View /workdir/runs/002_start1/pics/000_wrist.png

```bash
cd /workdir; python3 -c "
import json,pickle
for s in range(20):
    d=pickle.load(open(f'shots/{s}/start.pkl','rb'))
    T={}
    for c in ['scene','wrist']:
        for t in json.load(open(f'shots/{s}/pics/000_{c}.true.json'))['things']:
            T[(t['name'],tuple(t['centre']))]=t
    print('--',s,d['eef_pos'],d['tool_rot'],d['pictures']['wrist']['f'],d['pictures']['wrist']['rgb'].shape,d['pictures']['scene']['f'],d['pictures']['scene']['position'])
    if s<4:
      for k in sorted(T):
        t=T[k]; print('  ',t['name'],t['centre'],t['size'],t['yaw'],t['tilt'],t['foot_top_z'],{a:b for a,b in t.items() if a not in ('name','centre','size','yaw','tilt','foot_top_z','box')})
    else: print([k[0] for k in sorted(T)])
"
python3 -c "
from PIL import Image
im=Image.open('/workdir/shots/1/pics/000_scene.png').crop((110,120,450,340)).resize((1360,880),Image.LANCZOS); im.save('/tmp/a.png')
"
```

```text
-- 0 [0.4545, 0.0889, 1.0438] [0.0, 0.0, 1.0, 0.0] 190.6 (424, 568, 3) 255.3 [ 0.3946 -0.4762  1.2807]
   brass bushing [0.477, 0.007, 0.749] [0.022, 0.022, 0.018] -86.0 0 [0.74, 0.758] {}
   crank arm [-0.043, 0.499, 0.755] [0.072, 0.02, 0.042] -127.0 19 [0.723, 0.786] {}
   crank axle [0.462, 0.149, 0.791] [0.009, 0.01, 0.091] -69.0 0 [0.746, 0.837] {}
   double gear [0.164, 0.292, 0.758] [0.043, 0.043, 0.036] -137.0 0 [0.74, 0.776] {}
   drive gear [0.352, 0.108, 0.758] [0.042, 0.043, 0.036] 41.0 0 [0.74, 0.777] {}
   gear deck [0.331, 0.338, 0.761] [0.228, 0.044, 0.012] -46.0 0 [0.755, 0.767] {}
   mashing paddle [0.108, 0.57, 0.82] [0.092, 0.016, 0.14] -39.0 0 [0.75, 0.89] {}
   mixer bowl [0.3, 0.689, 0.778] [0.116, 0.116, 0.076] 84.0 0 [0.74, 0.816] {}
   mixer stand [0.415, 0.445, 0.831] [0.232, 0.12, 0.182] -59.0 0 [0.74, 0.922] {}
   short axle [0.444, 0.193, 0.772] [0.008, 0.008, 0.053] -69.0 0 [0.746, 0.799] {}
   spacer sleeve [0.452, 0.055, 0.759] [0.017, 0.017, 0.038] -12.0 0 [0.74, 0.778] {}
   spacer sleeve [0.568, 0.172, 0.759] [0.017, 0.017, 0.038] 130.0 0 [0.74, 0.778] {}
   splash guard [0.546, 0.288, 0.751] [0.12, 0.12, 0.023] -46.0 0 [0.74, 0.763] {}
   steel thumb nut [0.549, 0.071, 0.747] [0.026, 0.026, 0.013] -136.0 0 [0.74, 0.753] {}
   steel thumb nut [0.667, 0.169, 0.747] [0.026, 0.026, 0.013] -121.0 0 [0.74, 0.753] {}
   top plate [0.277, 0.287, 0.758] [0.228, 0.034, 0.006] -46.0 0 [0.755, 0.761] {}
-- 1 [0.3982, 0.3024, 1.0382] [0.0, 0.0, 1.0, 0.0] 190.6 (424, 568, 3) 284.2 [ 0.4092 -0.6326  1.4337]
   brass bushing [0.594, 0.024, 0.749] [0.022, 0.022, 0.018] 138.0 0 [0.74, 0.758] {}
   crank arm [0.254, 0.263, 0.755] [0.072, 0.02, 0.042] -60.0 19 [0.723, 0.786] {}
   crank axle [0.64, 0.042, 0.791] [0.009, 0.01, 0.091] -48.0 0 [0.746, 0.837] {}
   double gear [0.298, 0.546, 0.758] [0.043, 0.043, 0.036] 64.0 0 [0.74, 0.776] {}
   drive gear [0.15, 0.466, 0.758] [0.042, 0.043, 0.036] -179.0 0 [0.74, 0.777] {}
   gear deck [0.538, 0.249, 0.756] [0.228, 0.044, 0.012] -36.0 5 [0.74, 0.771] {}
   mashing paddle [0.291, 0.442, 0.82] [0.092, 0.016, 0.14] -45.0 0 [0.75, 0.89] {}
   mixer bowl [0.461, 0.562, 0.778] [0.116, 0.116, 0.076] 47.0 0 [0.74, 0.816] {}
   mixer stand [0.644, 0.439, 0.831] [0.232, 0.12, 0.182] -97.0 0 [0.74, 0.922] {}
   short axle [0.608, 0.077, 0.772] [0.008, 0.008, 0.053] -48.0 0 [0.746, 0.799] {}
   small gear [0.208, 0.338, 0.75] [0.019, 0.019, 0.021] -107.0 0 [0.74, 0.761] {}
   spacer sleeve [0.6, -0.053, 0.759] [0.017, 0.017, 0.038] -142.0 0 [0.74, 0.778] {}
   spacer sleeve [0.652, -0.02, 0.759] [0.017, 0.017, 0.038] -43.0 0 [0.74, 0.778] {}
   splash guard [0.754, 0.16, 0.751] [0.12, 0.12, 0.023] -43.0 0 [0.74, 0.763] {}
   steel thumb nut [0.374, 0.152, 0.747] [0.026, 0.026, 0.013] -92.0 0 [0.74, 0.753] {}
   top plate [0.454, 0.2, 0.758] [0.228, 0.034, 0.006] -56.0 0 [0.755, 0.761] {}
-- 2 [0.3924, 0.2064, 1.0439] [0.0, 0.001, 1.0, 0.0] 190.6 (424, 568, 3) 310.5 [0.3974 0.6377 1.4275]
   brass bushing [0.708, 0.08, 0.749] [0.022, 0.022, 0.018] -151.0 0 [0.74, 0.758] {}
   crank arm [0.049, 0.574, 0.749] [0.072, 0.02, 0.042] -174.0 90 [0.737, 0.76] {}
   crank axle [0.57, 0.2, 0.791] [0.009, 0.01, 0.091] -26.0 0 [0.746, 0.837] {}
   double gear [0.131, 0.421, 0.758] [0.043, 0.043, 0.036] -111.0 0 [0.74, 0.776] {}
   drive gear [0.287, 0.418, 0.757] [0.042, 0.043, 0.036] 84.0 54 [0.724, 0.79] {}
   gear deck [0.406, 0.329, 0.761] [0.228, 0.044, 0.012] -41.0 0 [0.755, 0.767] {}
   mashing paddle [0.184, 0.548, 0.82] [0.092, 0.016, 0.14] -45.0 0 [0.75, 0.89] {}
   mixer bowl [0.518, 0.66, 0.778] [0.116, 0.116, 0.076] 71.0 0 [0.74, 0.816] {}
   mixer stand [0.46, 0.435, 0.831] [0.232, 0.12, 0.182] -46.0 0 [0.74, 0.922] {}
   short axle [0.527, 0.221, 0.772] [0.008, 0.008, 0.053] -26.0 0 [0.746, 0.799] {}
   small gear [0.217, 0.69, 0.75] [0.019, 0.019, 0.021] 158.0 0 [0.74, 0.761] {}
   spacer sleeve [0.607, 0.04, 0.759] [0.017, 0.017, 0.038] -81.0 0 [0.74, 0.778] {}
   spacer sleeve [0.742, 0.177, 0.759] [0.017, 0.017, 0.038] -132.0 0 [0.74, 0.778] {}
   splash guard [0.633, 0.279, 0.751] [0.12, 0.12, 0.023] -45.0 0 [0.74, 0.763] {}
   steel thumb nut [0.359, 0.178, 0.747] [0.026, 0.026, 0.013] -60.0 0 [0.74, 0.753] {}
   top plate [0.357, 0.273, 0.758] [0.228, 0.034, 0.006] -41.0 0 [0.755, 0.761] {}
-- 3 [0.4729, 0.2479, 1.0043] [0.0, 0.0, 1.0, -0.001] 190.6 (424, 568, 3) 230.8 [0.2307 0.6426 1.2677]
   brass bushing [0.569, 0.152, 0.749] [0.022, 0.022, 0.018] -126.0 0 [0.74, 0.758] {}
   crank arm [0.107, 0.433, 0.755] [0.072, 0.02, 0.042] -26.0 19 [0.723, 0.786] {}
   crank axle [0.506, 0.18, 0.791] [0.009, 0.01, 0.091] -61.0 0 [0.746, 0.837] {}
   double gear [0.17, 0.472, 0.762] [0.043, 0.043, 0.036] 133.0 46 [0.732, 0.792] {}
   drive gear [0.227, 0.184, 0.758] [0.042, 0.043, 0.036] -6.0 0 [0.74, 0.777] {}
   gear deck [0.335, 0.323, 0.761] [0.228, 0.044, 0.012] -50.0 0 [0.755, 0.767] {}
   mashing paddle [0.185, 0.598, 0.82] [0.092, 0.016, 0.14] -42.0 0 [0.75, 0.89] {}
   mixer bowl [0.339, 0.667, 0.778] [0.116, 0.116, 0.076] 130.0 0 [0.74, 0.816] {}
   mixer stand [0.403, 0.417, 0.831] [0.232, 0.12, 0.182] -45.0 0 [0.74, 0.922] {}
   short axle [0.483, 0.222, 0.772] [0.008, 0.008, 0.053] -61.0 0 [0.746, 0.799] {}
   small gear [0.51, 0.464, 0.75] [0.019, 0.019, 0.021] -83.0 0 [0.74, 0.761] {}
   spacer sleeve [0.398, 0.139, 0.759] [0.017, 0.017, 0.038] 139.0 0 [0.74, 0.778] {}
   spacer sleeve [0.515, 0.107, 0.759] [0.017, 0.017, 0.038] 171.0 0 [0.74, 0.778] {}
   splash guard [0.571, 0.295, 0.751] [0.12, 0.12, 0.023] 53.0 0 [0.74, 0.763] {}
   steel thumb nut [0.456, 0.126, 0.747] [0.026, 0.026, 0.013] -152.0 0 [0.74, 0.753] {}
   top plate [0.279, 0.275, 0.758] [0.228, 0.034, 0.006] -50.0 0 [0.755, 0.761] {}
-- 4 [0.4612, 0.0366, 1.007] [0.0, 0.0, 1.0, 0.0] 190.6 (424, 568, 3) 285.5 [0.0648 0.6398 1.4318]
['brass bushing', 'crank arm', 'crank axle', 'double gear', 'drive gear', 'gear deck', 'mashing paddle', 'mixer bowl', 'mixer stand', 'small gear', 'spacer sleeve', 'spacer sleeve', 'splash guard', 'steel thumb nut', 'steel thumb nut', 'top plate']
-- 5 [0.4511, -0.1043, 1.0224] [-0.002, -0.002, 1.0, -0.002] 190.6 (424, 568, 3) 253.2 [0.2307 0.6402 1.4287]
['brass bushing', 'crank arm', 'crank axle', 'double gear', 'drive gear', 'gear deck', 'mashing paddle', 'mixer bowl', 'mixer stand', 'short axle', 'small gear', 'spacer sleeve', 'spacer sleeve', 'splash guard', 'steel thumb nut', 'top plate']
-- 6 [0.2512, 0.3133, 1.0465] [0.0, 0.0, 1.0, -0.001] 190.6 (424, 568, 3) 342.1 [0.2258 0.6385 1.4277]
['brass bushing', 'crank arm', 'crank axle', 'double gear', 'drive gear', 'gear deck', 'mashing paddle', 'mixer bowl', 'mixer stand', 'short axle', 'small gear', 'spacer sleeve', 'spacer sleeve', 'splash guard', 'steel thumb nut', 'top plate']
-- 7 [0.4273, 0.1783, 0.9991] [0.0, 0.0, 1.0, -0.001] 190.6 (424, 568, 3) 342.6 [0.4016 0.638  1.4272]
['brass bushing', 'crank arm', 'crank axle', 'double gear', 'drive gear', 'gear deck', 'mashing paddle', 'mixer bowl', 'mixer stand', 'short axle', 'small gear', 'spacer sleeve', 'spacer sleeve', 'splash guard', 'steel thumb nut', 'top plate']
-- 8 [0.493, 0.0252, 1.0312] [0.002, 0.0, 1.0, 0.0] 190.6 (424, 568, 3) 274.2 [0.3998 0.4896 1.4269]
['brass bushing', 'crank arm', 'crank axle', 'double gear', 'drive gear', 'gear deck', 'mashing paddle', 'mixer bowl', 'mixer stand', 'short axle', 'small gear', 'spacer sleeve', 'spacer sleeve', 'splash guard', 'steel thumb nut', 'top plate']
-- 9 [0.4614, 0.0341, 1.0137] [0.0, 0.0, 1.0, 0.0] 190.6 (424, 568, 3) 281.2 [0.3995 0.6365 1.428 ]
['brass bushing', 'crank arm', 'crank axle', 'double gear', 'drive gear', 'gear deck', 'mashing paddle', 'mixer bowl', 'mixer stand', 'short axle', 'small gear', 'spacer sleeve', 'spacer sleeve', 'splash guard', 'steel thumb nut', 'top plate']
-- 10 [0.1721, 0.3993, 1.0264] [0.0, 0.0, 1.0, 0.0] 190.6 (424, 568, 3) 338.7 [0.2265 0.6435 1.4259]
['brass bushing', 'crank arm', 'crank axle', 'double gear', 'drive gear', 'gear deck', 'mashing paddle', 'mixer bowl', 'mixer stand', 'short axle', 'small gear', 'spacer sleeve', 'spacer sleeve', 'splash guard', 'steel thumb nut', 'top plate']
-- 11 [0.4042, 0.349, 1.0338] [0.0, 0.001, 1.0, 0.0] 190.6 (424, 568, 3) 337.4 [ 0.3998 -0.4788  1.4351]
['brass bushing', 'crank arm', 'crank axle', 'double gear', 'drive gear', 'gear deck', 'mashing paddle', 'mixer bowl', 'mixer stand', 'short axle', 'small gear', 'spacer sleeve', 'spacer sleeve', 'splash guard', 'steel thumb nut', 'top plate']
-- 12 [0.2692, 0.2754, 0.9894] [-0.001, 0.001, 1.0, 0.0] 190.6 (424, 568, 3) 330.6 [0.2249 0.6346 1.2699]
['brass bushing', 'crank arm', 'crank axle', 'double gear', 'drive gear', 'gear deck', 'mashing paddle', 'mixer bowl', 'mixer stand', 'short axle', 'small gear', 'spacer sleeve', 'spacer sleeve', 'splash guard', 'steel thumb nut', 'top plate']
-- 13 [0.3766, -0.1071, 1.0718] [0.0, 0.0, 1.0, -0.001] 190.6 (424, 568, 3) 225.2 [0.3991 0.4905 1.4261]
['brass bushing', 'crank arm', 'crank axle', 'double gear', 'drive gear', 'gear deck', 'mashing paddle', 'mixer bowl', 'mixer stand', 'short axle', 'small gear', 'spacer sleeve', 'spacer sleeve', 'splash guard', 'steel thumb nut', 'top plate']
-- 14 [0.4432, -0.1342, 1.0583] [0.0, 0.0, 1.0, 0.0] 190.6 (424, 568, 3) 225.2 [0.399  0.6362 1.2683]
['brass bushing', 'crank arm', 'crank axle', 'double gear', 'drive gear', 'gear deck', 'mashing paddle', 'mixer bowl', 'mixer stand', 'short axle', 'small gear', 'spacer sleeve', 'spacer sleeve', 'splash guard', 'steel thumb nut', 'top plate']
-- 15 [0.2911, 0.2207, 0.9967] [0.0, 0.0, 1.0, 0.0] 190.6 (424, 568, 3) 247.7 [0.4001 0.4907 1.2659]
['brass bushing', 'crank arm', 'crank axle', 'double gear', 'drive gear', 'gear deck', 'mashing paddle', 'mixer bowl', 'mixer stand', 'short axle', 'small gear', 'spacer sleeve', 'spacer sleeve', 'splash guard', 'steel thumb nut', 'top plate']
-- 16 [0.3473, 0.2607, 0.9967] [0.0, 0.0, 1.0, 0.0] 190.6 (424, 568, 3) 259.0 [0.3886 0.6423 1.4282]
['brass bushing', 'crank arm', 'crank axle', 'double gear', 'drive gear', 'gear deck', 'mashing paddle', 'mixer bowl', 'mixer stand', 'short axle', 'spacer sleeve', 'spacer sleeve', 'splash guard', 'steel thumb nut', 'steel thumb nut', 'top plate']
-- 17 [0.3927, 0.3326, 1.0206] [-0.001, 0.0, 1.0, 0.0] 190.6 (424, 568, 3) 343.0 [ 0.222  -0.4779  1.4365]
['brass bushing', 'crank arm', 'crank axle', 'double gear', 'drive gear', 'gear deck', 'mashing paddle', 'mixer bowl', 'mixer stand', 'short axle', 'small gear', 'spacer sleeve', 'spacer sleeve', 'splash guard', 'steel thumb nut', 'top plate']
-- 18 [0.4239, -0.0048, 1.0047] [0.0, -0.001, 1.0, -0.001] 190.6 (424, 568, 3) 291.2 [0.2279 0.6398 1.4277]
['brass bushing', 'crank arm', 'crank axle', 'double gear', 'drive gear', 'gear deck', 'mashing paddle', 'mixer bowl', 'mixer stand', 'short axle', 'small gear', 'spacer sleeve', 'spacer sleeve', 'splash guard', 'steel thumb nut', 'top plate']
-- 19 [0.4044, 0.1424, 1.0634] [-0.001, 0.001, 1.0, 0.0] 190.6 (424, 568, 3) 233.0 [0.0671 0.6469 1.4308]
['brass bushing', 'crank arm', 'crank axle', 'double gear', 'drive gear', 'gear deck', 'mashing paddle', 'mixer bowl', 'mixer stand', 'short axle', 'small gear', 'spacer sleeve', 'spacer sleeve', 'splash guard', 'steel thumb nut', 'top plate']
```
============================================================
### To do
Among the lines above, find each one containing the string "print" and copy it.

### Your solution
    print('--',s,d['eef_pos'],d['tool_rot'],d['pictures']['wrist']['f'],d['pictures']['wrist']['rgb'].shape,d['pictures']['scene']['f'],d['pictures']['scene']['position'])
        t=T[k]; print('  ',t['name'],t['centre'],t['size'],t['yaw'],t['tilt'],t['foot_top_z'],{a:b for a,b in t.items() if a not in ('name','centre','size','yaw','tilt','foot_top_z','box')})
    else: print([k[0] for k in sorted(T)])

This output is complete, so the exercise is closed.